Govt weighs merger of Bank of Baroda, IDBI Bank, Oriental Bank, Central Bank

The government is regarding the merging of at least four state-run banks, including Bank of Baroda, IDBI Bank Ltd, Oriental Bank of Commerce and Central Bank of India, 2 people with direct knowledge of the development told the same.

If the plan goes through, the merged entity can turn to be the second largest bank in the whole nation, post the State Bank of India (SBI), with combined assets of Rs 16.58 trillion.

With the merger of state-run banks, the government is hopeful to help stem the rise in bad loans in their books at a time when poor asset quality has crippled the lending ability of some of them.

This merger can be also permitted to weak banks to sell assets, reduce overheads and shut money-losing branches.

The four state-run banks which are being proposed to be merged are under pressure with combined losses of Rs 21,646.38 crore in the year ended 31 March.

Queries emailed to IDBI Bank, Bank of Baroda, Oriental Bank of Commerce and Central Bank of India did not bring out any response.

The government’s likely move is also in line with the stance taken by the Reserve Bank of India (RBI).

In April 2017, Urjit Patel, RBI governor, had said that the Indian banking system can be better off if some public sector banks were combined to have fewer, but healthier entities, as it would help in dealing with the problem of stressed assets also.

Under the finance ministry, the department of financial services is also at the same time taking into account a 51% stake sale in IDBI Bank to a strategic partner, for Rs 9,000-10,000 crore, the people told on the anonymity of the condition.

“Dilution of (government) stake in IDBI Bank could also be achieved through stake sale to private equity investors,” said one of the two people cited above.

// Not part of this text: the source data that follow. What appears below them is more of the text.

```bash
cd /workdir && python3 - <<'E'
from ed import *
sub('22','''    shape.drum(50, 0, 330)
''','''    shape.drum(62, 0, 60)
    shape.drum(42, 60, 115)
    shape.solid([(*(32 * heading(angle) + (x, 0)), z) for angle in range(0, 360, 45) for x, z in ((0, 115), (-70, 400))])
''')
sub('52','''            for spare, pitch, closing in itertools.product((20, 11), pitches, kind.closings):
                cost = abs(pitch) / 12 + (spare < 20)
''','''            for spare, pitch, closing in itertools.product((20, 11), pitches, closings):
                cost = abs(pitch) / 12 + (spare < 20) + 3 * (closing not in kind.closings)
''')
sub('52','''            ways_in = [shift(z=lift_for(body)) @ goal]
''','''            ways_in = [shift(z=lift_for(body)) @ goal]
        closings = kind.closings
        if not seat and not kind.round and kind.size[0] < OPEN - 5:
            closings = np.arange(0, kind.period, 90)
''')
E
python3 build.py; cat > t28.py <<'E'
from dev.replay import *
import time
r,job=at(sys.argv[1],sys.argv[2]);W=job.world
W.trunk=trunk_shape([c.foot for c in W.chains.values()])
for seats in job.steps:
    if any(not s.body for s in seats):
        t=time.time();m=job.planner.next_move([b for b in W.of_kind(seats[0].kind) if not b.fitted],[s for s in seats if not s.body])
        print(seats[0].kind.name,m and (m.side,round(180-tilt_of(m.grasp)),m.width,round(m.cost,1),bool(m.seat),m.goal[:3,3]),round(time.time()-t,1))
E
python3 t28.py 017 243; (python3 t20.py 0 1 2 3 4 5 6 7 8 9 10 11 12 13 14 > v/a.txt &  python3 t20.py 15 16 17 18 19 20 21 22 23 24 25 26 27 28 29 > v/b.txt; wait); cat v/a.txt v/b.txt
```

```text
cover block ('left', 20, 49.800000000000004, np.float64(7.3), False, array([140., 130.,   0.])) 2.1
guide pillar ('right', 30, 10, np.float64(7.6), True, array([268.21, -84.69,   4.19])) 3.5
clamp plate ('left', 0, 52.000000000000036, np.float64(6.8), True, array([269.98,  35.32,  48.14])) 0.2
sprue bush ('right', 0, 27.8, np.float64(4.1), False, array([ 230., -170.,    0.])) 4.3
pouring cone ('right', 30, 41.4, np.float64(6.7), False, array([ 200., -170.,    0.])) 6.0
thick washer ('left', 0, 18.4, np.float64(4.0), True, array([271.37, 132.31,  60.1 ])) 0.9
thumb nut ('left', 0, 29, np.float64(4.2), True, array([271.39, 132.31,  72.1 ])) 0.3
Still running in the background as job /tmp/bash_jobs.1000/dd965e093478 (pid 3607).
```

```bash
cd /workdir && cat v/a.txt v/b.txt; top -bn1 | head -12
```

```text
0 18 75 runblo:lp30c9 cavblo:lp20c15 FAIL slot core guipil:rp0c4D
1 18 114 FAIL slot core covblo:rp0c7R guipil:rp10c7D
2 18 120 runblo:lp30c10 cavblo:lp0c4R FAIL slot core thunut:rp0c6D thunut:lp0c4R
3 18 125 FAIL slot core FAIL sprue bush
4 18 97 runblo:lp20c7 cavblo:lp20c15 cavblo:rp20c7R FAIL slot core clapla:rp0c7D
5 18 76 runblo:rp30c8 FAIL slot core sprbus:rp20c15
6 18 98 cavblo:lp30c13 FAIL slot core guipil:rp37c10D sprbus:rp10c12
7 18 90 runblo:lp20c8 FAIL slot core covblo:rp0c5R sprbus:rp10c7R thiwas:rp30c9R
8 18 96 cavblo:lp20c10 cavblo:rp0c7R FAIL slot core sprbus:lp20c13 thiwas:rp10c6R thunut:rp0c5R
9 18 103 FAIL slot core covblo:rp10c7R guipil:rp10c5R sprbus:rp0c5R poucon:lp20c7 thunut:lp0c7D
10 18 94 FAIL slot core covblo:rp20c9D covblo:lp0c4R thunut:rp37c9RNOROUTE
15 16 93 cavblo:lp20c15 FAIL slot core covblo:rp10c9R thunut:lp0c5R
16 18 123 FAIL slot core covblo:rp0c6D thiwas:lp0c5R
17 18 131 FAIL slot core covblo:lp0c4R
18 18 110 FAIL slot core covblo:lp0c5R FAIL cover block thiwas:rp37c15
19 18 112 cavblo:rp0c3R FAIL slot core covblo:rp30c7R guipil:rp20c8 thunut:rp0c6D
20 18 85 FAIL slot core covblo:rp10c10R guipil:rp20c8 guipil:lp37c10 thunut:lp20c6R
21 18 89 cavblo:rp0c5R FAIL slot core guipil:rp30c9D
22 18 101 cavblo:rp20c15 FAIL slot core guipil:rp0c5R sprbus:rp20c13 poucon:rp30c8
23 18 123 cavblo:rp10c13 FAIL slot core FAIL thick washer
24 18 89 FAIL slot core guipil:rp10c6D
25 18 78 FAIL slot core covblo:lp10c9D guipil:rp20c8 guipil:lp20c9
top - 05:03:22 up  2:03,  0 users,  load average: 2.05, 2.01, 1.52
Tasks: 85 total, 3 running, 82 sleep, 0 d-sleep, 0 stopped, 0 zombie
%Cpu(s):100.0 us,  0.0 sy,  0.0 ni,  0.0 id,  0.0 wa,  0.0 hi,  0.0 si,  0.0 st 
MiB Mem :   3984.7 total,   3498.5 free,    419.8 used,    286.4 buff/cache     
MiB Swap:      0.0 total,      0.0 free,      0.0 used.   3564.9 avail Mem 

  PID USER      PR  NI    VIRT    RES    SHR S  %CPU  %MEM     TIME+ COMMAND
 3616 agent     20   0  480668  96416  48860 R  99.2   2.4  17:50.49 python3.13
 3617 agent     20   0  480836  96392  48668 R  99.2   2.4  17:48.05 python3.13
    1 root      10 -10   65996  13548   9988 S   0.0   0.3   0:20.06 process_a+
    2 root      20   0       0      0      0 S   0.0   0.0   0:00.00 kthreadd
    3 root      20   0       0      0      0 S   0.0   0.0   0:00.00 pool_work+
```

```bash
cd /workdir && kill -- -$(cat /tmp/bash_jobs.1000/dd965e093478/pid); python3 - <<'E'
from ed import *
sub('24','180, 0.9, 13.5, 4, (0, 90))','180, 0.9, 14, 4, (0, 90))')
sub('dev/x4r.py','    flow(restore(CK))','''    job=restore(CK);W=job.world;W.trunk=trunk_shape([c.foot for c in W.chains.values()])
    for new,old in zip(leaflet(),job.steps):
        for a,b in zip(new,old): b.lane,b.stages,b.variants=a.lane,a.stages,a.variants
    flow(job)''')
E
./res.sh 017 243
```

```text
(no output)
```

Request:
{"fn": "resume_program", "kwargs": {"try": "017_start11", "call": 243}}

On 21 May, IDBI Bank said to the exchanges in a regulatory filling that a special resolution is all set to be placed for further issue of capital at its board meeting of 25 May.

On the very same day, the IDBI Bank informed the exchanges about a scrutinizer report for an increase in the bank’s authorized capital from the existing Rs 4,500 crore to Rs 8,000 crore.

The authorized capital increasement can also facilitate the sale of a stake of 51% or more, in the form of a preferential issue to investors.

Government officials declined to comment or saying anything about this case and stated that the matter is highly market sensitive.

finance minister Arun Jaitley, said, in his 2016 budget speech, said that the government was considering reducing its venture in IDBI Bank to less than 50%.

During fiscal 2018, IDBI bank’s gross non-performing assets approximately doubled to Rs 55,588 crore, which is 32.4% of its gross advances throughout the financial year.